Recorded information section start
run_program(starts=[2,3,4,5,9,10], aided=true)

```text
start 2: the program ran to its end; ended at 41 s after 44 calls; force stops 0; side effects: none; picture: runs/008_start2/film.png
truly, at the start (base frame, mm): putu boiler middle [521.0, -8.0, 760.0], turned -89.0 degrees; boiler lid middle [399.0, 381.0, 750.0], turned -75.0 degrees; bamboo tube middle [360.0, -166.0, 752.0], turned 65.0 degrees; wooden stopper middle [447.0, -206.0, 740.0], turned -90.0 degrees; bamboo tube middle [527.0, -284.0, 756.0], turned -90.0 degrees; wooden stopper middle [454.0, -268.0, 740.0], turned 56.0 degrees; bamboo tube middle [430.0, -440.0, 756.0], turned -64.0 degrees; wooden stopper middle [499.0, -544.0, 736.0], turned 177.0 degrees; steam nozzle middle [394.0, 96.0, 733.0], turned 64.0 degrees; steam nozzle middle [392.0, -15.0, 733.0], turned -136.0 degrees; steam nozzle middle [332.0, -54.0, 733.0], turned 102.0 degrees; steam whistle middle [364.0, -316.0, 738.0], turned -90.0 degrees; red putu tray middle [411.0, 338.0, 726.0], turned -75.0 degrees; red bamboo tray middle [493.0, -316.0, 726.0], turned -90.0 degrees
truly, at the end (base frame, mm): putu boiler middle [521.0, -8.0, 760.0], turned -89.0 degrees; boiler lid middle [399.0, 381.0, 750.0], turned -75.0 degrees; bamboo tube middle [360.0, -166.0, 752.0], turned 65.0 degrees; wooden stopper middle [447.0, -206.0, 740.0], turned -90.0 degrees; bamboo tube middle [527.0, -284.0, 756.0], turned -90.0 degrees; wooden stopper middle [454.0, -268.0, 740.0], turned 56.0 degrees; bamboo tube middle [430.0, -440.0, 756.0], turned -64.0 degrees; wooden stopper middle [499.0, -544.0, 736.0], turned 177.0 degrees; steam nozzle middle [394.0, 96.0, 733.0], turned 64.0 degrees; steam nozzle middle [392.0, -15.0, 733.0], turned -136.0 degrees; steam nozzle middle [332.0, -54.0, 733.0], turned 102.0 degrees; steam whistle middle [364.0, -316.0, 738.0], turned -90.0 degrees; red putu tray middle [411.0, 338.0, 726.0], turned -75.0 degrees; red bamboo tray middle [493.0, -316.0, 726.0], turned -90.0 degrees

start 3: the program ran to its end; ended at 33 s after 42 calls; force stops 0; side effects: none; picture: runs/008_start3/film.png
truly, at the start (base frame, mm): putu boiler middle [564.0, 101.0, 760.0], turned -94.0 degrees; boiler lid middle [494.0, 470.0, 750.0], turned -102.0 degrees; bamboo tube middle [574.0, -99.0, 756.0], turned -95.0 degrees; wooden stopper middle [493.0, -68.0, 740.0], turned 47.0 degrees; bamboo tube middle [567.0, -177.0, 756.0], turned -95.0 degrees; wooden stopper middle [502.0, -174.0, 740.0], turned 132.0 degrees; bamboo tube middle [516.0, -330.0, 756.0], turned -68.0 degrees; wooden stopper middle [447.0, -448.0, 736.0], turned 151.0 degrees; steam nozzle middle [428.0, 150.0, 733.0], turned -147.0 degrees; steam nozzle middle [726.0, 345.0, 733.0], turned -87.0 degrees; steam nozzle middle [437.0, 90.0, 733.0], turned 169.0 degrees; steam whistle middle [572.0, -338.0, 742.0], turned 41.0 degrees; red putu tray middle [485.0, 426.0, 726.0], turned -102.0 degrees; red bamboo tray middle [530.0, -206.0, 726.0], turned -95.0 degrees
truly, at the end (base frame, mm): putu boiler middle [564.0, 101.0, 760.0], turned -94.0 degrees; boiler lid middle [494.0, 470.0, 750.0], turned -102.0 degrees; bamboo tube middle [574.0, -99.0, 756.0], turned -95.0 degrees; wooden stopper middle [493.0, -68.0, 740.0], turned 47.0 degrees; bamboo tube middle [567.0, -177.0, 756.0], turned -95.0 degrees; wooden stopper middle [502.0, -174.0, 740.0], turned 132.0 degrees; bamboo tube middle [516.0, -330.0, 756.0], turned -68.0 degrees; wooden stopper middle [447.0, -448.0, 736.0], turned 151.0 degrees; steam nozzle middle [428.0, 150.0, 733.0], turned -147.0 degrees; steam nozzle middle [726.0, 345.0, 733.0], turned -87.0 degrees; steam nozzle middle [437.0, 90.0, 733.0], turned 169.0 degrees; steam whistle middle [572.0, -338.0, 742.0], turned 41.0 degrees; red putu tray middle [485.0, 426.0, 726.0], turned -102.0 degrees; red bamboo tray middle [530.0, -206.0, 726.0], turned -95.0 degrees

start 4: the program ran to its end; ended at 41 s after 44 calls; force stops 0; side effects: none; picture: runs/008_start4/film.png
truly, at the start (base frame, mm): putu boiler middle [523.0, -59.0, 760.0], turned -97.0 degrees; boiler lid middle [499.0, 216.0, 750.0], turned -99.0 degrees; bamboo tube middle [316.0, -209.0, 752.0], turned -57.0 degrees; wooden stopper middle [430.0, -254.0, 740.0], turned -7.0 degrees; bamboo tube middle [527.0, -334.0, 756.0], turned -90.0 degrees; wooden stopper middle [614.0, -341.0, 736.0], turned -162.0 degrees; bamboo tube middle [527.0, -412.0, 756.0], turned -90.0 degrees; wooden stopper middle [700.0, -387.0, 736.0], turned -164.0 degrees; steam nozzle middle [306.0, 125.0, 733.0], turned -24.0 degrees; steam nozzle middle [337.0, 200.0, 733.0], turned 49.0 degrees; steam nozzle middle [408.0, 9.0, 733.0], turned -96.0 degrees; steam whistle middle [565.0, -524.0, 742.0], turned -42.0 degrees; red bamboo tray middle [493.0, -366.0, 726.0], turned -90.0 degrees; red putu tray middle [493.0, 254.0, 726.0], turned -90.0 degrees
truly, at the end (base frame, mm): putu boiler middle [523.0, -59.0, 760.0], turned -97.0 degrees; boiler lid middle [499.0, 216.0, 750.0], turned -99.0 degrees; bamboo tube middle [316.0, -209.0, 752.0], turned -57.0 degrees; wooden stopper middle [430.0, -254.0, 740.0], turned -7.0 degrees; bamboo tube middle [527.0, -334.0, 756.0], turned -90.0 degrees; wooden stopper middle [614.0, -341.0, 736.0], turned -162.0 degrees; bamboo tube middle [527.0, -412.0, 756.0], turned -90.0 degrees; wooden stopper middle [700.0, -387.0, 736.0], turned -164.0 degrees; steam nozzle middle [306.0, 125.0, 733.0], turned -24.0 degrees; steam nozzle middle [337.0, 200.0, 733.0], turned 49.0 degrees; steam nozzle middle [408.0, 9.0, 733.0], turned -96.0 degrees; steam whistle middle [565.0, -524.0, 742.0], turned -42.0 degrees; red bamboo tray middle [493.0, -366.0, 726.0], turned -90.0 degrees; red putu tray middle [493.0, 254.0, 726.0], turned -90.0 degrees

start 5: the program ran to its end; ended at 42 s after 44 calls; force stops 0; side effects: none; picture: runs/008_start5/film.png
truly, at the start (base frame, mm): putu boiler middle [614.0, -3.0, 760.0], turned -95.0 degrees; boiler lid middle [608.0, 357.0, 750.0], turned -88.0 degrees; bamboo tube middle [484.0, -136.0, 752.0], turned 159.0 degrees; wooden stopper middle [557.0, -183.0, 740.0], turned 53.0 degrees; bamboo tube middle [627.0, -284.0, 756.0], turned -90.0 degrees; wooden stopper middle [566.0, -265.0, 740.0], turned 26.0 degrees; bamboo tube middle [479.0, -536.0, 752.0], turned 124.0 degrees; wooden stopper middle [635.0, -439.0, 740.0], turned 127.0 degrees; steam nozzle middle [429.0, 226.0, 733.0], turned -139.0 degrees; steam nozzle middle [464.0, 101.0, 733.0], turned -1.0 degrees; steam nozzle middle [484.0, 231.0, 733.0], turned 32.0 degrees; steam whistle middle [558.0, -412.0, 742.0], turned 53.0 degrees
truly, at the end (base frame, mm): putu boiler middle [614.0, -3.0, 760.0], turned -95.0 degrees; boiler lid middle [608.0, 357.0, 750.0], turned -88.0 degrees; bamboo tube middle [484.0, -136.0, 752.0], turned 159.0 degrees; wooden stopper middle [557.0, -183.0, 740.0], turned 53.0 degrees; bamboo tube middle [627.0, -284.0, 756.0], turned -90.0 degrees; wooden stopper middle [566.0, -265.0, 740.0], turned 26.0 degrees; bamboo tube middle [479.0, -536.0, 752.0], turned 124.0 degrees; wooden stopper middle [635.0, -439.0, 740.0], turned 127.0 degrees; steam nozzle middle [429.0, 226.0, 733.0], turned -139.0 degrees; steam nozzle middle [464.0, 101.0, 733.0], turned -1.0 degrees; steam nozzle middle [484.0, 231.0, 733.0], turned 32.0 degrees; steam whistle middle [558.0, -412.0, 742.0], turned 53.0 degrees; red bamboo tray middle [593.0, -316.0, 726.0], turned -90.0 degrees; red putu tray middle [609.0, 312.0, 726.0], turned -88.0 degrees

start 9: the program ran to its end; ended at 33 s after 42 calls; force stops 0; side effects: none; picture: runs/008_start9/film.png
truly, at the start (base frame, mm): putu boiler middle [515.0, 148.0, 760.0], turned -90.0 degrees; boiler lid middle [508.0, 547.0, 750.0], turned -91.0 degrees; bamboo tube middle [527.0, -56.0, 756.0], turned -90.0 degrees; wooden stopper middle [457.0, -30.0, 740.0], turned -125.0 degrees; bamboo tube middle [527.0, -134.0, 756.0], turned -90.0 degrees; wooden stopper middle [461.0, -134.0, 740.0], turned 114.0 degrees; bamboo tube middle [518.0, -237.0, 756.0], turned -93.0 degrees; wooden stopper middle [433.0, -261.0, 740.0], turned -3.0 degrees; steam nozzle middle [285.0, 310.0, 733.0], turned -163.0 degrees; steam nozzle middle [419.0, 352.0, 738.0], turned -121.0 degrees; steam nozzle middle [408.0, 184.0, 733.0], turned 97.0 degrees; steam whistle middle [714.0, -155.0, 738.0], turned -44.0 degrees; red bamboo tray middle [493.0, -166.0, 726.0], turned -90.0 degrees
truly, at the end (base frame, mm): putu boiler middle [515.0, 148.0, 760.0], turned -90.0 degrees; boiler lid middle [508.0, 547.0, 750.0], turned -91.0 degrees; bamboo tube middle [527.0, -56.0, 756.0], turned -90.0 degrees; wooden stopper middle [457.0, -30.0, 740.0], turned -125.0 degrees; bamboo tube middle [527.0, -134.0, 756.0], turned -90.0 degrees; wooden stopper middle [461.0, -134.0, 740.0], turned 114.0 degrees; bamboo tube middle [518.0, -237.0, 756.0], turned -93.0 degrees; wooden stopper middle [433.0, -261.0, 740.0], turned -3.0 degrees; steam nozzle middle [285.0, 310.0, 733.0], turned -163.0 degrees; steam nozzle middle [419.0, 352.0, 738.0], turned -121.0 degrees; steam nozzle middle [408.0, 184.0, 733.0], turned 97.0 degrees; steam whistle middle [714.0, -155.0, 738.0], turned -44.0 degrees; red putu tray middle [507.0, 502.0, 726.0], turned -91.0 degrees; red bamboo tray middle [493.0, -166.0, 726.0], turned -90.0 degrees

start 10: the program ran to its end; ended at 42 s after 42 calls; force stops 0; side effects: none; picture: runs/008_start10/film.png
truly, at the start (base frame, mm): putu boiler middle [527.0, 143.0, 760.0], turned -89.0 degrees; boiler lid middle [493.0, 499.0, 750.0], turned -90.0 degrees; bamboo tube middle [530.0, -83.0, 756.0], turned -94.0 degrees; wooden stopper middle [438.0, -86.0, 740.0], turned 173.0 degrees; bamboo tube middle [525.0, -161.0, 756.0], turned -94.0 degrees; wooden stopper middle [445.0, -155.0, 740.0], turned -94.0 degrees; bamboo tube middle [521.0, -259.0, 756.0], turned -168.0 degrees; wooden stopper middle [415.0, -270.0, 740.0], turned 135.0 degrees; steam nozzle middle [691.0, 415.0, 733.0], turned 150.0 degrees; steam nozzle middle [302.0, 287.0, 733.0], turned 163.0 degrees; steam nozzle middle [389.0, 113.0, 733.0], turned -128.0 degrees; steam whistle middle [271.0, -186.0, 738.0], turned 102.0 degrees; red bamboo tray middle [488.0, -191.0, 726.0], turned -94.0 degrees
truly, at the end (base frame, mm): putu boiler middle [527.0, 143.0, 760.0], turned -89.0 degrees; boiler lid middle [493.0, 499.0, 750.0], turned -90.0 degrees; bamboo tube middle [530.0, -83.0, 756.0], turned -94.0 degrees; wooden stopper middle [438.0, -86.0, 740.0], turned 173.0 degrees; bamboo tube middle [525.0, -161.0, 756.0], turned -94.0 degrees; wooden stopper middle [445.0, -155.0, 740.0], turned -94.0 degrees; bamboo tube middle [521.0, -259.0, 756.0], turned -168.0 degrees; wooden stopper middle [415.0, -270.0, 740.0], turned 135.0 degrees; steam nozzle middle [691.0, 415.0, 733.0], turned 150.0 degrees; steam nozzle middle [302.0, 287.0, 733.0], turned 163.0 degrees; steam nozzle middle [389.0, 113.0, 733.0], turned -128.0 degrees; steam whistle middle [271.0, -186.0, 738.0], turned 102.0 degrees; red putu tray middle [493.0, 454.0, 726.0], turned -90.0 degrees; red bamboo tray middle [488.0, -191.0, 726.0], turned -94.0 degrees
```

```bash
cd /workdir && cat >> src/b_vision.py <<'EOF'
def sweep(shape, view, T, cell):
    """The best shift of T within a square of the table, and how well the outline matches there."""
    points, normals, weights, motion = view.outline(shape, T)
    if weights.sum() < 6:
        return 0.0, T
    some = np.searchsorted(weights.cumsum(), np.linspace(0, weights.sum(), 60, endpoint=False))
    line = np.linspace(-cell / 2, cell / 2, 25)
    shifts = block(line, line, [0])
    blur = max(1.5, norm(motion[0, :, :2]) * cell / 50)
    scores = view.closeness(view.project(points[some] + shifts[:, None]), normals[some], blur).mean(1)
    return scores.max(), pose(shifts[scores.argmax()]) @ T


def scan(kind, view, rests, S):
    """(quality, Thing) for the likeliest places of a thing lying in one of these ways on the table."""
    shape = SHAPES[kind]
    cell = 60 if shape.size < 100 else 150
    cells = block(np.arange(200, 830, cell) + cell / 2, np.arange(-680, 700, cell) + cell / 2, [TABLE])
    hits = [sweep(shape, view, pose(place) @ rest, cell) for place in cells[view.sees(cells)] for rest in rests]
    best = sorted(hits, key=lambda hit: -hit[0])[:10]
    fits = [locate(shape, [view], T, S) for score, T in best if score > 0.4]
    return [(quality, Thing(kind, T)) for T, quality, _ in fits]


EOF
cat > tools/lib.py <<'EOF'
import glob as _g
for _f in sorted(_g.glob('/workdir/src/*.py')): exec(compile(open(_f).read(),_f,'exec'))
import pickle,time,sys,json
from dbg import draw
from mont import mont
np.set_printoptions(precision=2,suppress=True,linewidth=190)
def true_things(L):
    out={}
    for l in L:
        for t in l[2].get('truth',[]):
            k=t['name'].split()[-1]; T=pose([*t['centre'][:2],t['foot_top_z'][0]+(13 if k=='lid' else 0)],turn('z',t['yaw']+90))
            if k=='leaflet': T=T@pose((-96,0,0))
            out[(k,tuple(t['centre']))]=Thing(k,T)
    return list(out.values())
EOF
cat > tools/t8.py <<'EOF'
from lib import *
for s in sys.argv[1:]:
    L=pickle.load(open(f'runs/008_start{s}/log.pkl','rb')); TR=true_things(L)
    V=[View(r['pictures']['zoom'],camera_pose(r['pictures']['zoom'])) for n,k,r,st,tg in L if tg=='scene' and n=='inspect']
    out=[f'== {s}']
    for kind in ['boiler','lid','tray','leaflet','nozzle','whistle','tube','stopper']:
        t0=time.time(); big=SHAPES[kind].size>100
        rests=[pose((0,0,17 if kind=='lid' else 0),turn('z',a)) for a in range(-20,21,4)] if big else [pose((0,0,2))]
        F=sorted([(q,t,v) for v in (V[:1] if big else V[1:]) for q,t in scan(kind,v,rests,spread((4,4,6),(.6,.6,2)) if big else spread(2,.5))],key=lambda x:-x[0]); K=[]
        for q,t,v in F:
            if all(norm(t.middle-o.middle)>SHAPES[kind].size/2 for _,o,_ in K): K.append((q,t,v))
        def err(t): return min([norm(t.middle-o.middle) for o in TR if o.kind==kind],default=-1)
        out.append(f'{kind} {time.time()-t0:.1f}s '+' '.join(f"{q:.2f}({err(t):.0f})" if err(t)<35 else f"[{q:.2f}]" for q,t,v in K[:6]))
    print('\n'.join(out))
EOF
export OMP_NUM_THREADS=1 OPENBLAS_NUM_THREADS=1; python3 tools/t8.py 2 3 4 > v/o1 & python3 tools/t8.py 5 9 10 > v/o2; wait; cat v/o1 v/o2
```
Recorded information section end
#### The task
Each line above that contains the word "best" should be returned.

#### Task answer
    """The best shift of T within a square of the table, and how well the outline matches there."""
    best = sorted(hits, key=lambda hit: -hit[0])[:10]
    fits = [locate(shape, [view], T, S) for score, T in best if score > 0.4]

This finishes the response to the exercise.